Anoikis is apoptosis triggered by loss of attachment to the extracellular matrix. Normal epithelial cells require contact with their substrate to survive — if they detach, they die. Cancer cells that metastasize must evade anoikis to survive in circulation and colonize distant sites. This connects directly to hallmark #6 (invasion and metastasis).

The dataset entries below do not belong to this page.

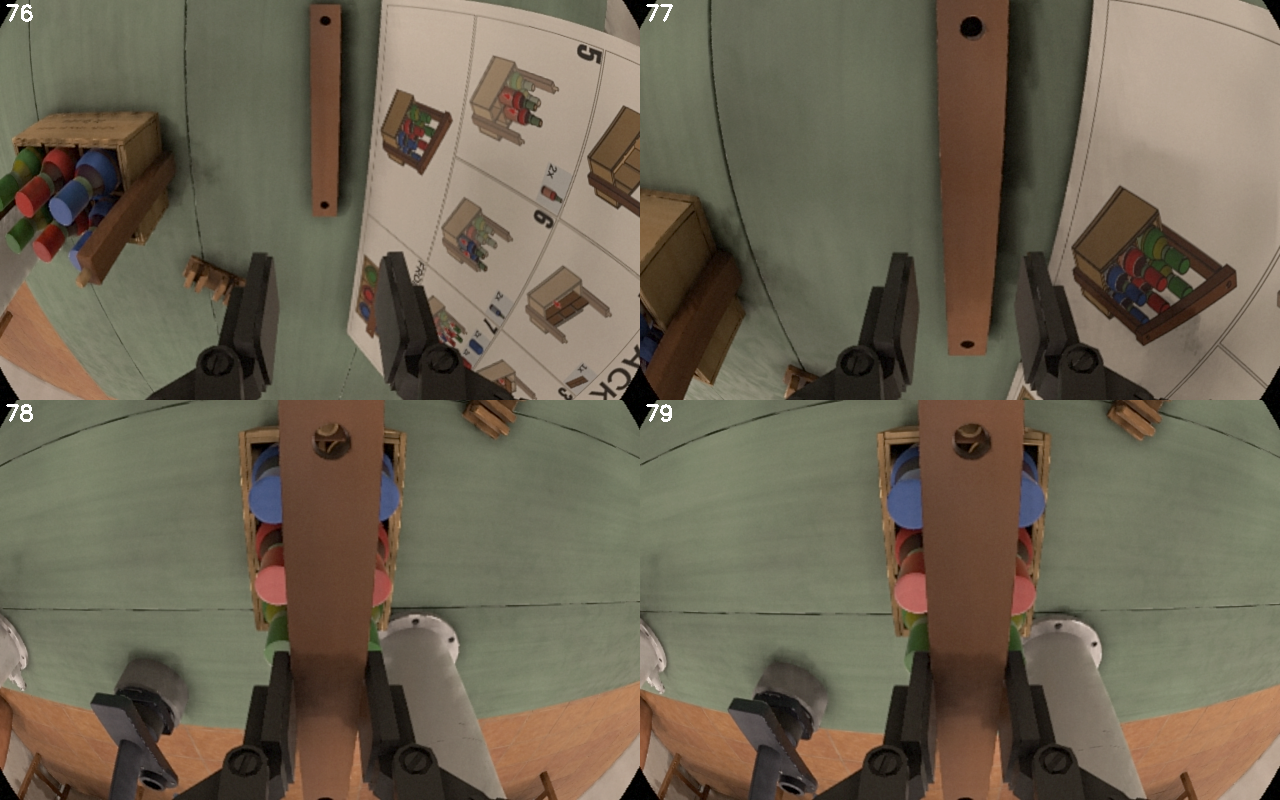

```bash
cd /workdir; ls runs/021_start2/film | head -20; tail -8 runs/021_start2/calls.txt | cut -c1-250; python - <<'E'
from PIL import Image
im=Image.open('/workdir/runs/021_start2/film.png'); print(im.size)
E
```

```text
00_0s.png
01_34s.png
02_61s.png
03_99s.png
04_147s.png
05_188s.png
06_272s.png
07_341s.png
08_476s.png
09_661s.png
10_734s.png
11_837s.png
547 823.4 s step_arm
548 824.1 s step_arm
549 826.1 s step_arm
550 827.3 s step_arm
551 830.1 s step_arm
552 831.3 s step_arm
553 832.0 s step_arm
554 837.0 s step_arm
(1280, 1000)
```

Necroptosis is a form of programmed necrosis — inflammatory cell death mediated by RIPK3 and MLKL. Some evidence suggests tumors downregulate necroptosis machinery to avoid triggering immune responses that might attract immune surveillance.
Summary(Summary)
Hallmark #3 is about survival in the face of signals that should be lethal. Cancer resists apoptosis primarily by overexpressing anti-apoptotic BCL-2 family members (BCL-2, MCL-1), losing pro-apoptotic activators (BIM, PUMA), downregulating death receptors (Fas, DR4/DR5), and losing p53 — which drives apoptosis as well as cell cycle arrest. The clinical consequence is that tumors with robust apoptosis resistance are frequently resistant to conventional chemotherapy, since most cytotoxics kill through apoptosis induction. Therapies like venetoclax attempt to directly re-engage the pathway by blocking BCL-2, but resistance through pathway switching (MCL-1 upregulation) is common.